Oleh: Muhammad Yazidul Ulum
Pertama: Kami, putra dan putri Indonesia mengaku bertumpah darah yang
satu, tanah Indonesia.
Kedua: Kami, putra
dan putri Indonesia mengaku berbangsa yang satu, bangsa Indonesia.
Ketiga: Kami,
putra dan putri Indonesia menjunjung bahasa persatuan, bahasa Indonesia.
Sudahkah kita hafal teks di atas?
Teks di atas merupakan tiga keputusan dari Kongres Pemuda Kedua,
diselenggarakan di Batavia (sekarang Jakarta), 27-28 Oktober 1928 yang kemudian
selalu diperingati pada tanggal 28 Oktober tiap tahun. Ya, keputusan tersebut
kemudian disebut Sumpah Pemuda dan merupakan embrio dalam memperjuangkan cita-cita
kemerdekaan Indonesia.
Dari Kongres Pemuda
II, menuju Kongres Bahasa Indonesia I
Pada salah satu putusan kongres
tersebut, yakni mengenai semangat dalam menjunjung bahasa persatuan, berbunyi “Kami, putra dan putri Indonesia menjunjung
bahasa persatuan, bahasa Indonesia,” ternyata dijadikan sebagai tonggak
awal dilaksanakannya Kongres Bahasa Indonesia yang diadakan rutin lima tahunan.
Kongres Bahasa Indonesia tersebut pertama kali diadakan di Kota Solo pada tahun
1938. Dari sinilah awal mula pengembangan bahasa Indonesia.
Hingga saat ini, sudah sepuluh kali
Kongres Bahasa Indonesia dilaksanakan, dengan menghadirkan berbagai pakar,
praktisi, pemerhati, dan pencinta bahasa guna menghasilkan rekomendasi lebih
mengenai pembinaan dan pengembangan bahasa Indonesia.

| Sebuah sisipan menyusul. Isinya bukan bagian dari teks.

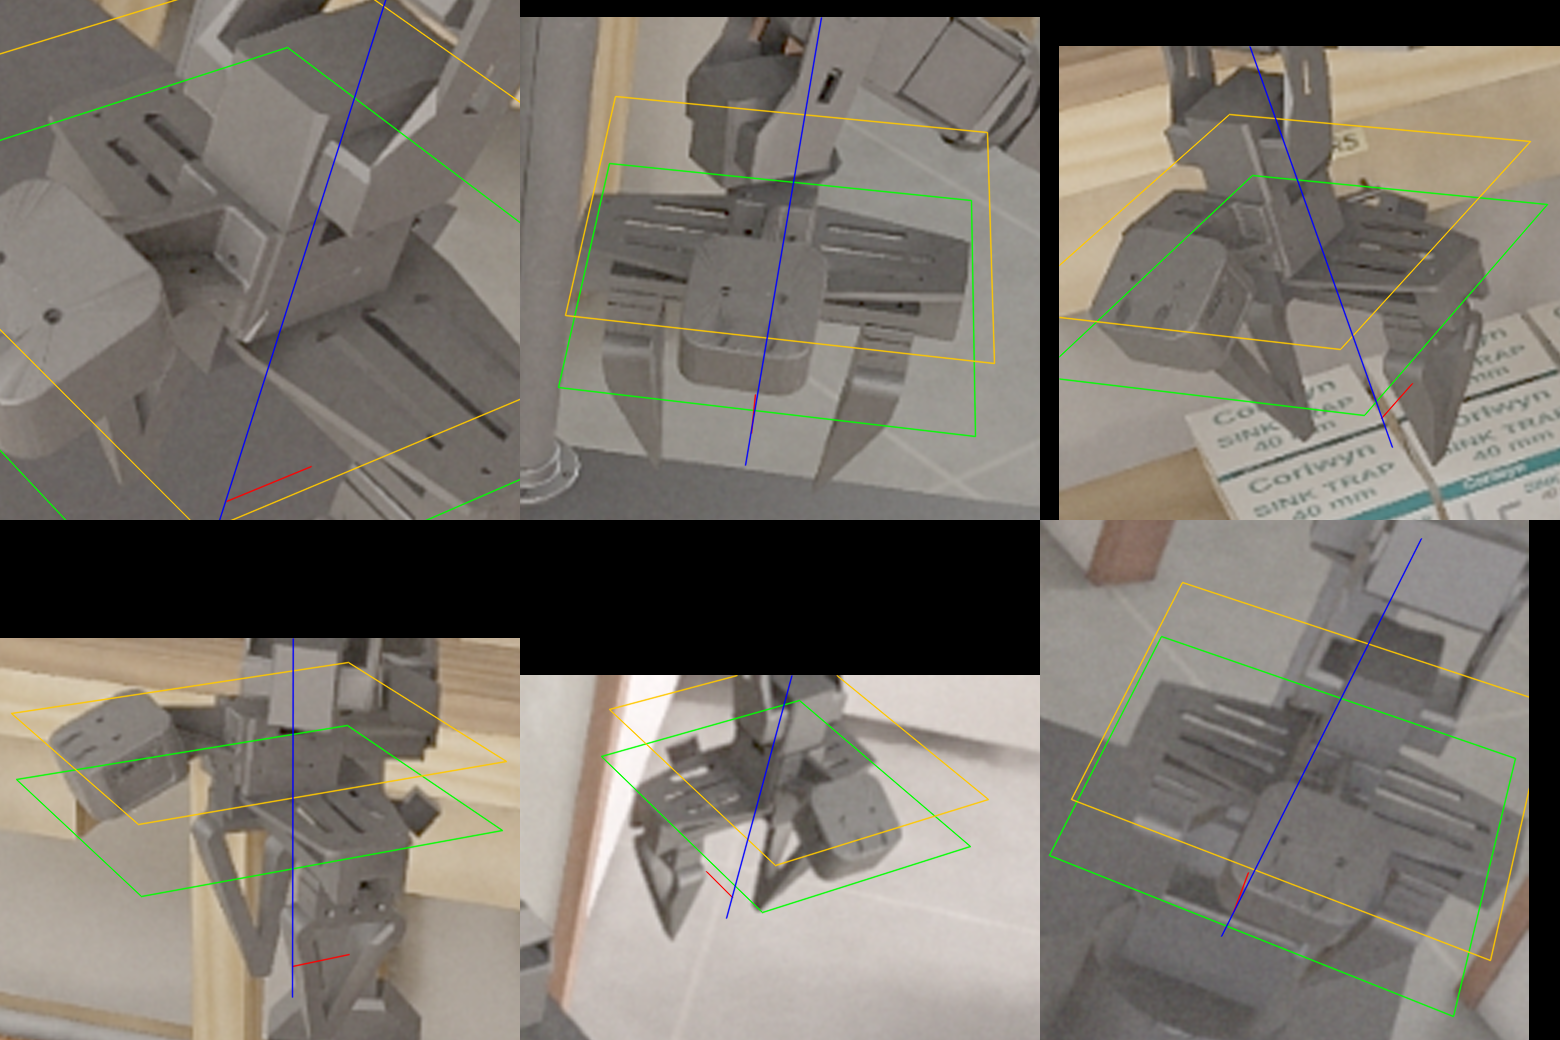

Kemudian bahasa Indonesia
memiliki peran sebagai pengikat persatuan dan kesatuan serta sebagai penghela
ilmu pengetahuan. Sebagai pengikat persatuan dan kesatuan, bahasa Indonesia dapat
mempersatukan semangat nasionalisme dari tiap suku, agama, ras, dan antar
golongan bangsa Indonesia dalam berkomunikasi. Peran sebagai penghela ilmu
pengetahuan, bahasa Indonesia diharapkan sebagai titik temu dalam memahami ilmu
pengetahuan, baik itu dari Indonesia, timur, atau pun barat.
Hasil Rekomendasi
Kongres Bahasa Indonesia
Inilah beberapa hasil dari upaya dalam Kongres
Bahasa Indonesia
-
18 Agustus 1945
dilakukan penandatanganan UUD 1945 yang salah satu pasalnya (pasal 36)
menetapkan bahasa Indonesia sebagai bahasa negara.
-
19 Maret 1947
diresmikan penggunaan ejaan Republik sebagai pengganti ejaan Van Ophuijsen yang
berlaku sebelumnya.
-
16 Agustus 1972,
Presiden RI meresmikan penggunaan EYD
melalui pidato kenegaraan di hadapan sidang DPR yang dikuatkan dengan
Keputusan Presiden no. 57 tahun 1972.
-
31 Agustus 1972,
Mendikbud menetapkan pedoman umum EYD dan Pembentukan Istilah resmi berlaku di
seluruh wilayah Indonesia.
-
28-3 November
1988 merupakan kongres yang menghasilkan sebuah karya besar dari Pusat
Pembinaan dan Pengembangan Bahasa, yakni KBBI dan TBB BI.
Itulah buah keringat dari embrio Kongres
Pemuda II atau Sumpah Pemuda, terus berproses dalam status kemandirian bahasa.
Menyongsong
MEA: Penggilasan Bahasa Indonesia dan Kesejatian Pemuda?
Menjelang kuartal
keempat, Indonesia akan mendapatkan guncangan dalam berbagai aspek, terutama
ekonomi. Selain ekonomi, tidak terkecuali pada aspek pendidikan, politik,
budaya, dan bahasa. Perihal pendidikan, persaingan akan semakin kencang, terlebih
sebelumnya yang masih semrawut dalam meramu kurikulum nasional, serta proteksi
ideologis. Termasuk buku, sebelum gerbang MEA dibuka, buku-buku yang tanpa
pengawasan Pusat Perbukuan begitu saja bebas berkeliaran untuk menggerogoti
pondasi kebangsaan.
Suatu bahasa akan
dianggap jika memiliki syarat kemandirian bahasa, yakni aspek politik,
linguistik, dan penutur. Penulis menganggap yang terpenting adalah dari aspek
penutur, apakah para penutur sebagai pemertahan, khususnya kaum muda akan tetap
bangga dan terus melestarikan bahasa Indonesia?